J’avais d’ailleurs une bonne image de Baudis, dont la belle-sœur et assistante parlementaire avait été une de mes chaleureuses relations à l’époque où j’avais moi-même été assistant.

Je m’engageai donc à fond dans cette campagne en oubliant qu’elle souffrait de la proximité avec la prochaine présidentielle. Et je fus reconnaissant envers Jean-Luc, dont je n’oublie pas la fidélité.

Quoiqu’il en fût, je mesurais tout ce qu’il faisait pour Baudis.

Il avait aussi contribué à l’élection de son ami Douste-Blazy à la mairie de Lourdes. L’un des jeunes toulousains, Thierry Dupuis, s’était même retrouvé chef de cabinet de Douste. Au moment d’une sombre affaire de parking et de pots de vin, Thierry Dupuis, que je connaissais bien et qui, c’est vrai, avait toujours été sujet à des états d’âme, fut retrouvé mort, et l’enquête conclut qu’il s’était suicidé d’un coup de fusil de chasse.

On sait quelles ont été les autres raisons qui ont poussé Douste à quitter Lourdes pour revenir à Toulouse ; la première de celles-ci était le départ de Baudis, empêtré dans une sombre histoire par des accusations lancées par une prostituée, histoire à laquelle j’avoue n’avoir pas cru un instant étant donné d’autres échos que j’avais sur Baudis.

Bref, Baudis partant, il lui fallait un remplaçant, Douste ne se sentait plus bien à Lourdes, ville d’ailleurs petite pour ses vastes appétits, et hantée par un personnage dérangé dont l’obsession consistait à lui planter un poignard entre les omoplates pour une raison qu’on a toujours ignorée.

Douste se voyait bien à Toulouse et Moudenc fut l’artisan de l’opération.

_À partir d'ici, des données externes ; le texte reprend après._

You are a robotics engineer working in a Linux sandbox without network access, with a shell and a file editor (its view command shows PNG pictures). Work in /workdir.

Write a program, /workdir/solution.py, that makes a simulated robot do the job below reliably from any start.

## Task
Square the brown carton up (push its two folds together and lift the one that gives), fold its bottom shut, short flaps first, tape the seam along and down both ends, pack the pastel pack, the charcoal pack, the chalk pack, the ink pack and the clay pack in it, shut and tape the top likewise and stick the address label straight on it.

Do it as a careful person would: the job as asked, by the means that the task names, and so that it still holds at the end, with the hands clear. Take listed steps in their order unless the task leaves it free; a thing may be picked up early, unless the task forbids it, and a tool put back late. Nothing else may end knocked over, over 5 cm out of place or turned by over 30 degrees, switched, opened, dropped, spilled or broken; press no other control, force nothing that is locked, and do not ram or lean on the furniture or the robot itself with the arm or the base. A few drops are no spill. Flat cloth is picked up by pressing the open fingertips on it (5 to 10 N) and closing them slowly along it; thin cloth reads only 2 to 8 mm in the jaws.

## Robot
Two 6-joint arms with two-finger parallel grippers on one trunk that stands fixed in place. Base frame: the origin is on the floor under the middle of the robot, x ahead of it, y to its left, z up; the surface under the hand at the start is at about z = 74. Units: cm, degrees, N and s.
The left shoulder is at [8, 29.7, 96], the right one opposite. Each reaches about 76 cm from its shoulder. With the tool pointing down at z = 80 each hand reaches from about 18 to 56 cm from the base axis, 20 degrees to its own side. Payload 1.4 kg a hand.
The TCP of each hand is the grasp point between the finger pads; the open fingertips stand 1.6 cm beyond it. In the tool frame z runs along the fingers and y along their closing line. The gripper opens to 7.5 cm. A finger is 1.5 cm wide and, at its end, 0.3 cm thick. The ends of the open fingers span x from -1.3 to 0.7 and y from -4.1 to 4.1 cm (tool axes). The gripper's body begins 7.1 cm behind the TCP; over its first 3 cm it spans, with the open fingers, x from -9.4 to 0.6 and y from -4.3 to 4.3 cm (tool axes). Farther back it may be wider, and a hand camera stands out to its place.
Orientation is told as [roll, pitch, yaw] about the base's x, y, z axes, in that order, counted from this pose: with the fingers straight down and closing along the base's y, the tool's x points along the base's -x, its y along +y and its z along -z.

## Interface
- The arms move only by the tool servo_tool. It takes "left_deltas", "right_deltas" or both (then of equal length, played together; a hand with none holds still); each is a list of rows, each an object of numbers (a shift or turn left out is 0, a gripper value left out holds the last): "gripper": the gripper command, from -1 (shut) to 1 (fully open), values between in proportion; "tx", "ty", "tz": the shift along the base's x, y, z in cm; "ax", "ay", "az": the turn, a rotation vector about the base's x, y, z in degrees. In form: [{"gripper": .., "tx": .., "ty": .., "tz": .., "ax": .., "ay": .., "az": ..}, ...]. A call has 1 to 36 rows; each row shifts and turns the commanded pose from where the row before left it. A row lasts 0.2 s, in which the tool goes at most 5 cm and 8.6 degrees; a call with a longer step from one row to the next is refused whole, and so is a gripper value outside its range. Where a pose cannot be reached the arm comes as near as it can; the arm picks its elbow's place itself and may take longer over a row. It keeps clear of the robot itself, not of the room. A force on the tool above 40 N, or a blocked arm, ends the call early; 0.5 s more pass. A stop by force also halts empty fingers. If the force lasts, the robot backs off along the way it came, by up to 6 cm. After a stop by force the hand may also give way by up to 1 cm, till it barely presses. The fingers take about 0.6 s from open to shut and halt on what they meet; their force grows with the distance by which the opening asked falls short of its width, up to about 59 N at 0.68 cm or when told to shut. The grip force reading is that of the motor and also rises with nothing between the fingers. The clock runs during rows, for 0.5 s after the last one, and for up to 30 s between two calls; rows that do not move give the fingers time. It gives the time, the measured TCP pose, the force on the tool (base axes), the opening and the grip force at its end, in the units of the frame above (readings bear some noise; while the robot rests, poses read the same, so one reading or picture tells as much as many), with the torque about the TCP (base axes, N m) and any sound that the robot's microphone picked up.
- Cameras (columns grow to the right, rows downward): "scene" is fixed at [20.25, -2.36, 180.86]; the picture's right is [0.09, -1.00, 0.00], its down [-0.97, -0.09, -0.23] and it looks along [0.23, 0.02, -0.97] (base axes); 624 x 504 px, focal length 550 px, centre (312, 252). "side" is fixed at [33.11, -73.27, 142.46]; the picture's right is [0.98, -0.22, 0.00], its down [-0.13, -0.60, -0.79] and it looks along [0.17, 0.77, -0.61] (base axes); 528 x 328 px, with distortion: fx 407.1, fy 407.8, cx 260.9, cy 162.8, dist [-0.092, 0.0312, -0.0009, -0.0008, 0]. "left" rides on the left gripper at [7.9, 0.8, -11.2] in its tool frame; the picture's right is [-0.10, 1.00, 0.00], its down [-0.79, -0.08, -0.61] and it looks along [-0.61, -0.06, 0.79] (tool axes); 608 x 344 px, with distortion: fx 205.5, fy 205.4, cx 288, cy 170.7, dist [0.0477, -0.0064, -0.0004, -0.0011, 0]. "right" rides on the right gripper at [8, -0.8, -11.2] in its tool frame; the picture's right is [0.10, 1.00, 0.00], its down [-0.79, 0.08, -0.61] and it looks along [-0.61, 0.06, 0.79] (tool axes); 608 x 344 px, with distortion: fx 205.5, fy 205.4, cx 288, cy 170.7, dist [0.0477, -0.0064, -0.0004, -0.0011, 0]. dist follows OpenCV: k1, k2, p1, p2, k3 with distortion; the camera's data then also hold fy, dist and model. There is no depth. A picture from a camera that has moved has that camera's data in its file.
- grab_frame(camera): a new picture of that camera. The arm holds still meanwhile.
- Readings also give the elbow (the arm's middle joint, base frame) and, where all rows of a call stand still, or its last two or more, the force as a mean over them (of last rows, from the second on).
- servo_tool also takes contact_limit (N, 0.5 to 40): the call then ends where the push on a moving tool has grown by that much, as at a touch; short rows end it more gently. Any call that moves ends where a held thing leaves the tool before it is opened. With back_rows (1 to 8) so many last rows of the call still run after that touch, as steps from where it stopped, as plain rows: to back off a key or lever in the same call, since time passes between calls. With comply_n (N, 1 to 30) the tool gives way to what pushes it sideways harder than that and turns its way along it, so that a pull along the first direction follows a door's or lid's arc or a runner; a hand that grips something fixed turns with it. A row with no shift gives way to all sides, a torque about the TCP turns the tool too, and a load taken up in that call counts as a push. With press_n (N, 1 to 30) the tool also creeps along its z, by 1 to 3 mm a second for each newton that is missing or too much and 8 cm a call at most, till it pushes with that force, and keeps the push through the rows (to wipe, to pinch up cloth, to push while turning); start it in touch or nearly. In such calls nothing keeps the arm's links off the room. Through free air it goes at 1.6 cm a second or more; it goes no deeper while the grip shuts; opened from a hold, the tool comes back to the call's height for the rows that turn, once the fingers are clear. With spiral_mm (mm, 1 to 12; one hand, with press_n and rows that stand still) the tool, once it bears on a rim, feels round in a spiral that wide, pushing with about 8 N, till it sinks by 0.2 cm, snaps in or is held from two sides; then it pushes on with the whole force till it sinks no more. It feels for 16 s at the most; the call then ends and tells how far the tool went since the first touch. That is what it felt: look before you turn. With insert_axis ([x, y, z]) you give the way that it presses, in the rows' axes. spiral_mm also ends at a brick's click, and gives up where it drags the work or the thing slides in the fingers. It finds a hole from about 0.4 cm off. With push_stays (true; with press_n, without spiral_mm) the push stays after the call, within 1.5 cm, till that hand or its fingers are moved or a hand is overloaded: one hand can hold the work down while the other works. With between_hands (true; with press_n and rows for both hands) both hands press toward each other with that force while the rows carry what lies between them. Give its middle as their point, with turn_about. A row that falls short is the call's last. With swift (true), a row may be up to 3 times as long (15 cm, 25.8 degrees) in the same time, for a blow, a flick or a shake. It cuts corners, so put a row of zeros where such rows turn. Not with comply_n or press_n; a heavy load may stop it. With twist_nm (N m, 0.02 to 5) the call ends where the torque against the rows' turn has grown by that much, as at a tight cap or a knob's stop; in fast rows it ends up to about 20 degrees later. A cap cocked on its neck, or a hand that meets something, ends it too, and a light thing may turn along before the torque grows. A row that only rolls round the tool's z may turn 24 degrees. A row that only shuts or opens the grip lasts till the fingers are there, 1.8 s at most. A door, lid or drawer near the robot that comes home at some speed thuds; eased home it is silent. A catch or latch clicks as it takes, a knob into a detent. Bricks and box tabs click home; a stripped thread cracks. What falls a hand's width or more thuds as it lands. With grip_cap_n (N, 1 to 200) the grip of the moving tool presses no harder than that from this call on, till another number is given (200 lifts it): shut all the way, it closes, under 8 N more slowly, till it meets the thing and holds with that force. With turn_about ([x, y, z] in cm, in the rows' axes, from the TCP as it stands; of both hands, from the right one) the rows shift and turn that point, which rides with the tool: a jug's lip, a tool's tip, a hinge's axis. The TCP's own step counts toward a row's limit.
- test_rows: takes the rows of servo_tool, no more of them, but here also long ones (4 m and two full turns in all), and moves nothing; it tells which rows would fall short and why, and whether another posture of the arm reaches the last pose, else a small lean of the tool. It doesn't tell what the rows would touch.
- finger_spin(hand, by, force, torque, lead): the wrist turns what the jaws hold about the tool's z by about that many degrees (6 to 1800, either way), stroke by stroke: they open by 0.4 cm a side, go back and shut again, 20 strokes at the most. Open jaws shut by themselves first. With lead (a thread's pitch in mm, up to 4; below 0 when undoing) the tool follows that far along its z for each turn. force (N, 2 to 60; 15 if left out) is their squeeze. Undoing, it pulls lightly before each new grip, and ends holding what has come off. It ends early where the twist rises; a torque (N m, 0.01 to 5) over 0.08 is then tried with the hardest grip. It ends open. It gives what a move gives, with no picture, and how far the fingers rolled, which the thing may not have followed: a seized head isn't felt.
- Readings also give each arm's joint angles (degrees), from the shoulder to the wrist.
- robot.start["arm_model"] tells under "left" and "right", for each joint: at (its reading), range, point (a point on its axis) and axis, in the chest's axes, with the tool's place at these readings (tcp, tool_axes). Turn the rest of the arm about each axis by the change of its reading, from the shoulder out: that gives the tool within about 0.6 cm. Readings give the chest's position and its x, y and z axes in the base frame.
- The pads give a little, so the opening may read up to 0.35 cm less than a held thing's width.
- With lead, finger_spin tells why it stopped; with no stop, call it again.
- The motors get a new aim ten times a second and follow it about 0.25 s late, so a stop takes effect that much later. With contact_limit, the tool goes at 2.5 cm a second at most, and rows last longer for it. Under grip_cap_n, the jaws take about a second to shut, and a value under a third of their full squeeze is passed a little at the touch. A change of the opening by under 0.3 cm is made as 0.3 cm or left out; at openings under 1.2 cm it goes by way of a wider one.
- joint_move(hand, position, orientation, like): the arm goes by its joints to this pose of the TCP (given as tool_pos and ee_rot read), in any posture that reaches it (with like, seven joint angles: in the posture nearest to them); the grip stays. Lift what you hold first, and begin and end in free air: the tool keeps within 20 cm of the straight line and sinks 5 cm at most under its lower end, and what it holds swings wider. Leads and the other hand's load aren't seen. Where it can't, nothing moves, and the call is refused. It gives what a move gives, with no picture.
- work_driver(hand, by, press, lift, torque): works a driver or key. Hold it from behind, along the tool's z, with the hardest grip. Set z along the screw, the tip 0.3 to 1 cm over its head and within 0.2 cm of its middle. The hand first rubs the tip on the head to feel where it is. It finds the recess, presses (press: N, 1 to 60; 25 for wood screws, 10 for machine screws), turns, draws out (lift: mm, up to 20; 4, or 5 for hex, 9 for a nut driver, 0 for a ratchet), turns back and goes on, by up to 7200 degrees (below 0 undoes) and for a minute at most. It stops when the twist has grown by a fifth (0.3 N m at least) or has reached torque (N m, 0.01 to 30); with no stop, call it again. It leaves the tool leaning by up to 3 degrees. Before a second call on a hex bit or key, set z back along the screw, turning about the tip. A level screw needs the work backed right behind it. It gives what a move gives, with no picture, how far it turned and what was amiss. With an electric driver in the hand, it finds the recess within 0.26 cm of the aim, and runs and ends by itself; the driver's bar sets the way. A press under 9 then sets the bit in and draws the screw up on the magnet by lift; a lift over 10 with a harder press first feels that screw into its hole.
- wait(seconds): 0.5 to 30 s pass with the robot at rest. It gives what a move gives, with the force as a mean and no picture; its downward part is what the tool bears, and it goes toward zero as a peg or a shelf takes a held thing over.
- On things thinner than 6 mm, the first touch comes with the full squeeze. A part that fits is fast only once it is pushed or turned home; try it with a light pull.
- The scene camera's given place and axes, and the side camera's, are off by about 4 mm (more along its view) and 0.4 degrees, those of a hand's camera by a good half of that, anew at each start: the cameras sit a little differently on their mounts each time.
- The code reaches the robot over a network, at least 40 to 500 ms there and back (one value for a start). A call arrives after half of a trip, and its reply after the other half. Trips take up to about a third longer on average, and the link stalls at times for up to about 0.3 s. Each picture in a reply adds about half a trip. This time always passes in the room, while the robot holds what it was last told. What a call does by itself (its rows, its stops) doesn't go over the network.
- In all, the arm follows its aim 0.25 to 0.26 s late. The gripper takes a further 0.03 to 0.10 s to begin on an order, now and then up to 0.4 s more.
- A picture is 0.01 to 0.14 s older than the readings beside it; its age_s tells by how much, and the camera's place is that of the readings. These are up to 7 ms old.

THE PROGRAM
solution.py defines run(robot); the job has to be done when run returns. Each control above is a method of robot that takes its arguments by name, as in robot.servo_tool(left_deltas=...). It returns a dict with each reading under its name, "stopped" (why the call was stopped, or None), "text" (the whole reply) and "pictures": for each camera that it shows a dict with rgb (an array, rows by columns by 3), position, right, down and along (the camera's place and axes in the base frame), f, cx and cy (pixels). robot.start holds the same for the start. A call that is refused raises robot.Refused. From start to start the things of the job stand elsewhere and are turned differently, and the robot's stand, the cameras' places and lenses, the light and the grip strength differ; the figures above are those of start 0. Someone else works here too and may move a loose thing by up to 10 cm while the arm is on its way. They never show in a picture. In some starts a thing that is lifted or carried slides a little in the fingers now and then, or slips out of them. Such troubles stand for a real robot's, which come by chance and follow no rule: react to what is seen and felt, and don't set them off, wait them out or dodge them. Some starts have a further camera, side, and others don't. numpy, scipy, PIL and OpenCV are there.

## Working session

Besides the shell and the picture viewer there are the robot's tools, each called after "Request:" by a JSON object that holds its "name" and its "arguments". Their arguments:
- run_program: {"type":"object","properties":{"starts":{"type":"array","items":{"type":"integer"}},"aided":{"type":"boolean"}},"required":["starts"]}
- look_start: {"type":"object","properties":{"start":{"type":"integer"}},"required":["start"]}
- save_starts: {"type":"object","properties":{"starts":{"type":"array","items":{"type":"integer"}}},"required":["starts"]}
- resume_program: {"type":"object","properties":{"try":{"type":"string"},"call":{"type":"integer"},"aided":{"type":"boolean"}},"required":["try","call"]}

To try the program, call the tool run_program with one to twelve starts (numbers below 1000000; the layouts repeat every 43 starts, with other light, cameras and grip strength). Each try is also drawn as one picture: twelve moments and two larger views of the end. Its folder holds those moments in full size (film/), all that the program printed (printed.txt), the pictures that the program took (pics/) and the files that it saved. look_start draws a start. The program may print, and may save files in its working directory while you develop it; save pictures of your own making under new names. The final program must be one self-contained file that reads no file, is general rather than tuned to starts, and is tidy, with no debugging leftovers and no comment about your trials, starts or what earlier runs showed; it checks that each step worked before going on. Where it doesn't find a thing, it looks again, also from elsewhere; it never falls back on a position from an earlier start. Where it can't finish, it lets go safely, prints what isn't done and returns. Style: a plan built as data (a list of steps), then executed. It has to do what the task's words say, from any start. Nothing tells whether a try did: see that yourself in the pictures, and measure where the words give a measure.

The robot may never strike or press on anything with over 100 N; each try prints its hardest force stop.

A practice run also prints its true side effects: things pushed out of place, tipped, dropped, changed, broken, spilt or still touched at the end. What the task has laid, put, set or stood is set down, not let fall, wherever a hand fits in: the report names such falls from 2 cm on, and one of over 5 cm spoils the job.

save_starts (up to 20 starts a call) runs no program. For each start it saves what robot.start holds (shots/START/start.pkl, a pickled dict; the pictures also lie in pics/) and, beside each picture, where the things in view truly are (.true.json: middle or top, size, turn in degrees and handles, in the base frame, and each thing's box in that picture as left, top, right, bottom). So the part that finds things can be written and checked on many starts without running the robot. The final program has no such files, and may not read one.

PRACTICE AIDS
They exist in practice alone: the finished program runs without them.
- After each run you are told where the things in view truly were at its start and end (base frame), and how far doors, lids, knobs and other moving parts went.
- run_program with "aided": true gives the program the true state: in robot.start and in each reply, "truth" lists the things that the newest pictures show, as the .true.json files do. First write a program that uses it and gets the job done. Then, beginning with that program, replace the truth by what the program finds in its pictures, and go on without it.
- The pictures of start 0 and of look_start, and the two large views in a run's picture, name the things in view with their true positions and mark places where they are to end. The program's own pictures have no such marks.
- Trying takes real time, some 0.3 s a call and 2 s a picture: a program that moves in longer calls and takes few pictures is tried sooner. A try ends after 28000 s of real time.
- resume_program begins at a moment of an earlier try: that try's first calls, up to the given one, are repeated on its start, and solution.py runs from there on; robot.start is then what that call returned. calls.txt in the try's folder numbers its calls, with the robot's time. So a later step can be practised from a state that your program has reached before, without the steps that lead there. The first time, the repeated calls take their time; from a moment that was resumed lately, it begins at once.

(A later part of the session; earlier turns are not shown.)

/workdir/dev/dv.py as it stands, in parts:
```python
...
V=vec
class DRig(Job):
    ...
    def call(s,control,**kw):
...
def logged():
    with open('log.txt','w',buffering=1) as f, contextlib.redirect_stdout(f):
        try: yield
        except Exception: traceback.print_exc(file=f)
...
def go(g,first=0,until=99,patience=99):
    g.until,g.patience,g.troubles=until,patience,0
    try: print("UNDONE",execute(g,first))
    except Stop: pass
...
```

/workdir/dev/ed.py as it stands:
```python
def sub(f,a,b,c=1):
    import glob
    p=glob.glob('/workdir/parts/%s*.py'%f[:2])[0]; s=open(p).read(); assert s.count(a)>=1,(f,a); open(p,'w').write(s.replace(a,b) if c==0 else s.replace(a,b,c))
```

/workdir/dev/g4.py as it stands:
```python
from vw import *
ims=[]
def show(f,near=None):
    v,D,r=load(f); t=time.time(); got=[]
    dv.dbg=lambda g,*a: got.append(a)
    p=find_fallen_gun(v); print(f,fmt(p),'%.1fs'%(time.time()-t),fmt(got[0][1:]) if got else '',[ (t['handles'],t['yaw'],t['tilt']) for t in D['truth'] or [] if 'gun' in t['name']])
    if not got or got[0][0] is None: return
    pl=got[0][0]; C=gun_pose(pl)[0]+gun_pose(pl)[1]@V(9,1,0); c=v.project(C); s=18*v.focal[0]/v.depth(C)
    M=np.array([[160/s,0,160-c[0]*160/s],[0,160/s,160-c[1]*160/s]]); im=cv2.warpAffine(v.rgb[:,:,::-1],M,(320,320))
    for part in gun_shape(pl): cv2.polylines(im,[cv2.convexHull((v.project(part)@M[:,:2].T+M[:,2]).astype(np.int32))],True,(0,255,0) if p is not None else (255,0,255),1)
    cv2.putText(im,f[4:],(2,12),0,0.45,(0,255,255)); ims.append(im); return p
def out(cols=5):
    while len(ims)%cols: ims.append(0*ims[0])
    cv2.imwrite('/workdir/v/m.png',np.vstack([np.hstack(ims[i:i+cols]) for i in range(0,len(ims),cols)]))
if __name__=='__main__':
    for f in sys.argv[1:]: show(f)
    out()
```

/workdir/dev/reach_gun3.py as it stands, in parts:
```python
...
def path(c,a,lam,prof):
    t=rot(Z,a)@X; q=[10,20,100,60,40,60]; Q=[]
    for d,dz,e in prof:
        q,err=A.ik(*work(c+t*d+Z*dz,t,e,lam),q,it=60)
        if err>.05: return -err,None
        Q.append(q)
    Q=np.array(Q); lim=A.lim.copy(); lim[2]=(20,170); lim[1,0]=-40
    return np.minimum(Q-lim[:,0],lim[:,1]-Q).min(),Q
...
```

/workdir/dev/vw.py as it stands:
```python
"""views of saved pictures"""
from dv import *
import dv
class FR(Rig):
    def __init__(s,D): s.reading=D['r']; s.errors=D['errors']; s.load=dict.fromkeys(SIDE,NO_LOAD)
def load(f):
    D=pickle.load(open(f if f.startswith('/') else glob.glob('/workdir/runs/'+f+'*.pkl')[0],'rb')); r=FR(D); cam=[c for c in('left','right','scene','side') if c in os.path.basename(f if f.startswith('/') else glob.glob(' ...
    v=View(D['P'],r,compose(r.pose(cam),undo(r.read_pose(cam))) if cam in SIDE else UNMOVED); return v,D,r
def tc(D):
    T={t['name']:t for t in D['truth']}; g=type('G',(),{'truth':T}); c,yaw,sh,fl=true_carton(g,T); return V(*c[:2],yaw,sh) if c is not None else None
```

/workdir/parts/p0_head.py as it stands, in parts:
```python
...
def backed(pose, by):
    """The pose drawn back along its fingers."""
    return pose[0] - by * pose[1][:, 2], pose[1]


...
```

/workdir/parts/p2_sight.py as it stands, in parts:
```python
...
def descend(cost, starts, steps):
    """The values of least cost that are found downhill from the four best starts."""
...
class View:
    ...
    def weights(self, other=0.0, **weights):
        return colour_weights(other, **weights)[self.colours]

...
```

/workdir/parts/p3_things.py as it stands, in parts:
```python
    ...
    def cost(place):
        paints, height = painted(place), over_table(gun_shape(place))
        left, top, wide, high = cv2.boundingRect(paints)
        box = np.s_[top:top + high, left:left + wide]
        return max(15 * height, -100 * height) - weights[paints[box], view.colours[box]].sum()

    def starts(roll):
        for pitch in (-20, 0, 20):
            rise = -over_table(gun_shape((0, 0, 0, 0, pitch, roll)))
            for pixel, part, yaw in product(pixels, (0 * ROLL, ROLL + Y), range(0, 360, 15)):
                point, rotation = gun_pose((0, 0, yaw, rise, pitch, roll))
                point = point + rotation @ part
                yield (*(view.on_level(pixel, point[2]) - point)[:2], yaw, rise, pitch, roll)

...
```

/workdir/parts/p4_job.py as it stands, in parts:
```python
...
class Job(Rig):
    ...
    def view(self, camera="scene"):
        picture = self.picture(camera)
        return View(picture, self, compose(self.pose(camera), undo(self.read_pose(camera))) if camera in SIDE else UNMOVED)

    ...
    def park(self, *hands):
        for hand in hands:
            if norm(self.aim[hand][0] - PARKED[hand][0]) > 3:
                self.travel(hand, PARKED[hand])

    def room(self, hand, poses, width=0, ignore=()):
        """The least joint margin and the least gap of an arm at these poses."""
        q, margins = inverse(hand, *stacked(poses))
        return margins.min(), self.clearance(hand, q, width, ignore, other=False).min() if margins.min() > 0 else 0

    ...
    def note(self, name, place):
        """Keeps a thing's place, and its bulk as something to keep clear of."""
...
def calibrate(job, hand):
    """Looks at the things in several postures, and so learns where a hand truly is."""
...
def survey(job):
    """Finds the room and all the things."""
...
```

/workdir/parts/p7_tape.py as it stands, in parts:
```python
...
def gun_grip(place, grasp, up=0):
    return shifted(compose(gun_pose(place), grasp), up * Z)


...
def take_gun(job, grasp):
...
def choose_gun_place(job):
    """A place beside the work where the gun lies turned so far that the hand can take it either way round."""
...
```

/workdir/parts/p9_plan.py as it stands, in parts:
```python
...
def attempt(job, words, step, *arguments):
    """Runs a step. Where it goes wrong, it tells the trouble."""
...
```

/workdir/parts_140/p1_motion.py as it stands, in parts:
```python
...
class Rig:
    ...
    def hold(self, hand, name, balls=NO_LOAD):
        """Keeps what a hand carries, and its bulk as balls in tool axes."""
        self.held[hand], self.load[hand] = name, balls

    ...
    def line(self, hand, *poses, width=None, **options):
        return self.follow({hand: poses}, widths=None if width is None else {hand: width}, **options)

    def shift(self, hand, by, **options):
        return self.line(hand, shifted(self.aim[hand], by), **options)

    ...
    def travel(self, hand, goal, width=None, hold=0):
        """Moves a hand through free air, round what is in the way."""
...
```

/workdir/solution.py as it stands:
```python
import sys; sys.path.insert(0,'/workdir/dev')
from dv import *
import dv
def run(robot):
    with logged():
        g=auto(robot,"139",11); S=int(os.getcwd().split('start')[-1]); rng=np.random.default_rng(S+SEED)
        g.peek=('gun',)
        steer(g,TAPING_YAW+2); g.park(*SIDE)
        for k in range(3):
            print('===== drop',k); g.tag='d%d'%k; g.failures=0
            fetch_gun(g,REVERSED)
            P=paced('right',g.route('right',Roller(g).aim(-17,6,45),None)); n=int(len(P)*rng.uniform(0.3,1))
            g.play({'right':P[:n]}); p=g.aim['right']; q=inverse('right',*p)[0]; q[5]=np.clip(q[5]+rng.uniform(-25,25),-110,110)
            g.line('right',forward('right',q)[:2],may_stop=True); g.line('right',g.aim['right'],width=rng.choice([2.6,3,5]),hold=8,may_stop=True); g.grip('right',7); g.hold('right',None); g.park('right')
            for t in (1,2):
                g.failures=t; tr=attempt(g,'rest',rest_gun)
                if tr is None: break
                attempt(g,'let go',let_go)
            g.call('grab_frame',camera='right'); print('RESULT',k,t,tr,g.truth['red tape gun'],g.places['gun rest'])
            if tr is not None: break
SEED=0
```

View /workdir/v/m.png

Il y gagna encore en influence locale.

Et quand Douste-Blazy, ministre, dut démissionner, Moudenc devint maire.

Je l’ai croisé pendant la récente campagne présidentielle, sur le point de rencontrer Bayrou. Il m’a paru figé, imprégné par la solennité, le copain s’effaçait derrière le magistrat municipal. Il est devenu une personnalité et se conduit comme tel. La fonction fait l’homme.

Il me confia alors le bonheur que représentait pour lui l’exercice de ce mandat de maire, pour lui, l’enfant d’une famille modeste.

Il ajouta que, désormais, son plus grand rêve, c’était de “continuer“.

Mais sur son blog, durant la campagne législative, j’ai lu que lorsqu’un de ses administrés l’interrogeait pour savoir si “en se rasant le matin“ il songeait à devenir ministre, Jean-Luc laissait clairement paraître son désir d’escalader cette marche-là.

Encore aurait-il fallu qu’il devînt député.

Or dans cette ville, Toulouse, Toulouse qui a longtemps voté à gauche aux présidentielles et qui tolérait que Baudis se fût rapproché de la droite parce que c’était Baudis, dans cette ville, donc, la gauche est redevenue majoritaire.

Jean-Luc Moudenc semble ne l’avoir pas compris.

Sa fidélité à l’UMP qu’il a rejointe en abandonnant ses amis centristes est devenue contreproductive.

Il aurait sans doute dû le comprendre avant l’élection. Mais il était si absorbé par l’idée d’empêcher Douste de revenir, qu’il ne l’a pas vu.

Il en sort évidemment affaibli.

On dit même que Baudis voudrait reprendre sa mairie.

Alors ? Quelle autre solution avait-il, Jean-Luc ?

Sans doute se rapprocher de Bayrou. Jouer l’option centriste pour endiguer les deux tentations. Or il n’est pas allé aussi loin.

Résultat : il risque perdre sa ville. Mauvaise pioche. Ce serait dommage pour lui.